Я смеюсь над ее красивыми словами, чтобы не дать себе прочувствовать их. Она сглатывает. Ей неловко. Я смутил ее. Пальцы сжимают подол платья, подбирают его, как будто она вот-вот сбежит. Вот и славно. Ей так будет лучше.
И все же я снова тянусь к ней. На этот раз не остается ни нежности, ни скромности. Я с силой вжимаю свои губы в ее, но Наоми не отстраняется и не пытается меня оттолкнуть. Она запускает пальцы мне в волосы – шляпа уже упала с моей головы – и тянет так сильно, что я невольно щелкаю зубами и выгибаю спину.

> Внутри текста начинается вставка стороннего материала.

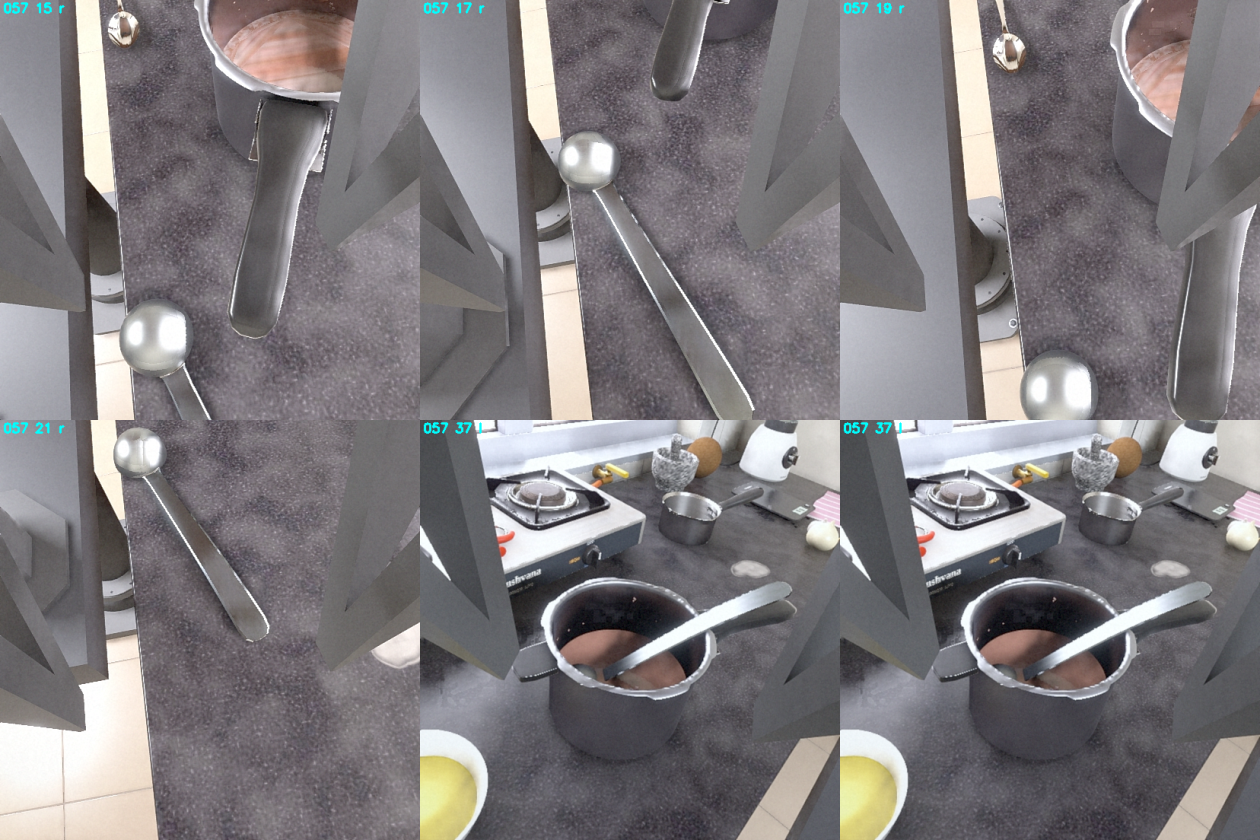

Мои ладони скользят по ее хрупким, изящным ребрам. Я обхватываю ее и приподнимаю, прижимая к себе. Несколько секунд я слепо, смело целую ее, проникая в рот и облизывая губы, чтобы проучить нас обоих. Но она мягче, чем я ожидал: нежные губы и кожа, плавные изгибы тела, тихие вздохи. И она такая милая. Это поражает меня, и я отталкиваю ее, стыдясь своего поступка. Наоми спотыкается, пытается схватиться за мою руку, но я слишком далеко. Она падает на колени, уткнувшись ладонями в землю. Я бормочу длинное ругательство, за которое Дженни отвесила бы мне пощечину. Отец постоянно говорит это слово, но даже он постыдился бы произнести такое в присутствии женщины. Я подаюсь вперед, чтобы помочь ей подняться, но Наоми ловко встает сама, не обращая внимания на мою протянутую руку. Ладно. Мне и впрямь лучше к ней не прикасаться. У меня дрожат руки, да и ноги едва держат. Я провожу тыльной стороной руки по губам, стирая с них поцелуй. Она отряхивает ладони и юбку. Даже в темноте видно, что ее губы покраснели. Я слишком крепко ее поцеловал, и мне отчаянно хочется повторить. Наоми не смотрит мне в глаза, и я уже уверен, что мой план сработал. Она на меня разозлилась. Вот и славно. Так лучше всего. Но сердце у меня в груди колотится, переполненное стремлением искупить вину.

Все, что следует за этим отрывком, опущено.